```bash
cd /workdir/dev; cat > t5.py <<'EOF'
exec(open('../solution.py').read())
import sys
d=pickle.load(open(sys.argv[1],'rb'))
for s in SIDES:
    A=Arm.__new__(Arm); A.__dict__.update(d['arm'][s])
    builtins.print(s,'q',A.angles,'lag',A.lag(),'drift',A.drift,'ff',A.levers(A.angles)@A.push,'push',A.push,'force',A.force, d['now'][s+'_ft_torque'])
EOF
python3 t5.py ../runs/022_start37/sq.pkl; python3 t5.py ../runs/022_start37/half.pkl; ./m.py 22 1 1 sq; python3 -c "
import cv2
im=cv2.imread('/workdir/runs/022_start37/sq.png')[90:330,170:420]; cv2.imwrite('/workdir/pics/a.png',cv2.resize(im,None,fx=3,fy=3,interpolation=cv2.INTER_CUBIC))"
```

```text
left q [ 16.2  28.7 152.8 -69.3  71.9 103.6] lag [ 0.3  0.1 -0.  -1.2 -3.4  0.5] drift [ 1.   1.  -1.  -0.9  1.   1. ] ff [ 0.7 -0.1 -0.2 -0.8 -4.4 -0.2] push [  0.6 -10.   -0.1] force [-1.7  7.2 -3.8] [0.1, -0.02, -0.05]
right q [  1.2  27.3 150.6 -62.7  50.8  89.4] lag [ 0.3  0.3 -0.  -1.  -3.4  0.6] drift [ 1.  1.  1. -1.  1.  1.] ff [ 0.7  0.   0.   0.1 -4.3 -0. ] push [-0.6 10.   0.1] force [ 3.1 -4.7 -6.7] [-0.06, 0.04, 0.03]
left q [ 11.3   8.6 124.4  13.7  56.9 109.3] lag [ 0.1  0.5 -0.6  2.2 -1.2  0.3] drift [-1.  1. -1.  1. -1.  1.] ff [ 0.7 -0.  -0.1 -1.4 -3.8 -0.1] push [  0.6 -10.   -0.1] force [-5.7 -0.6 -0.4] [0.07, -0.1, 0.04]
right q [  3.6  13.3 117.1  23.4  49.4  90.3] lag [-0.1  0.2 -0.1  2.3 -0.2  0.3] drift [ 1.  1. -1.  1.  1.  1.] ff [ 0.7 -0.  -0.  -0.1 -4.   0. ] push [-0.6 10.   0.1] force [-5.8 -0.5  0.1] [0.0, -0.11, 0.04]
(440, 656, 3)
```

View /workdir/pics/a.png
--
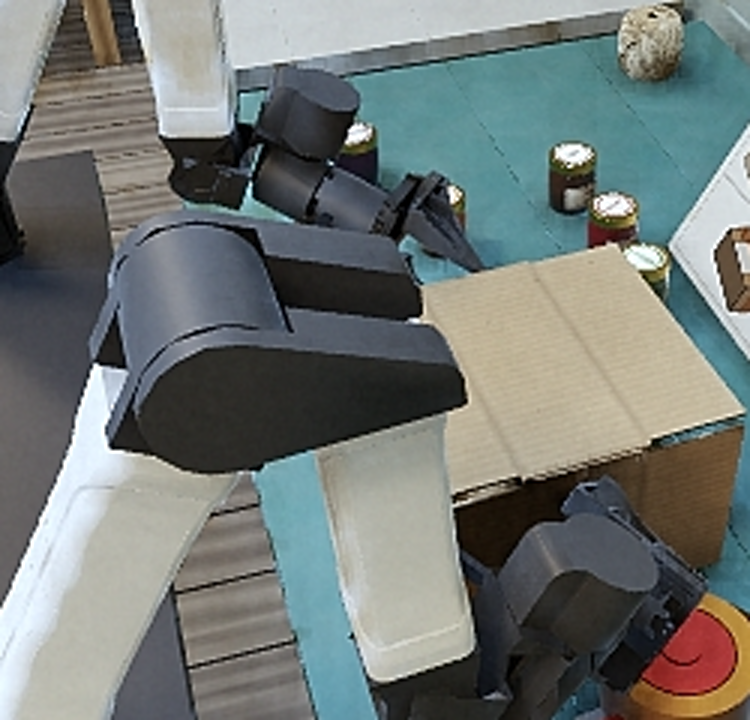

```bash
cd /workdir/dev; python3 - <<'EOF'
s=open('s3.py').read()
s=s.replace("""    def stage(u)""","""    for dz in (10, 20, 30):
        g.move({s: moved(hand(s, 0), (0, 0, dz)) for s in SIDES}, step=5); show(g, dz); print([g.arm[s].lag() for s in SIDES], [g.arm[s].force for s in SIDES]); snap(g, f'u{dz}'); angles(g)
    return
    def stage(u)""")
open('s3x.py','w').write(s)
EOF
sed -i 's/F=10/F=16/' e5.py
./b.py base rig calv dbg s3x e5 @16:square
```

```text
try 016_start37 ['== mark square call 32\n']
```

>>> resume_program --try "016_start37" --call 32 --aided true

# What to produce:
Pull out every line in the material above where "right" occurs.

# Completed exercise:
right q [  1.2  27.3 150.6 -62.7  50.8  89.4] lag [ 0.3  0.3 -0.  -1.  -3.4  0.6] drift [ 1.  1.  1. -1.  1.  1.] ff [ 0.7  0.   0.   0.1 -4.3 -0. ] push [-0.6 10.   0.1] force [ 3.1 -4.7 -6.7] [-0.06, 0.04, 0.03]
right q [  3.6  13.3 117.1  23.4  49.4  90.3] lag [-0.1  0.2 -0.1  2.3 -0.2  0.3] drift [ 1.  1. -1.  1.  1.  1.] ff [ 0.7 -0.  -0.  -0.1 -4.   0. ] push [-0.6 10.   0.1] force [-5.8 -0.5  0.1] [0.0, -0.11, 0.04]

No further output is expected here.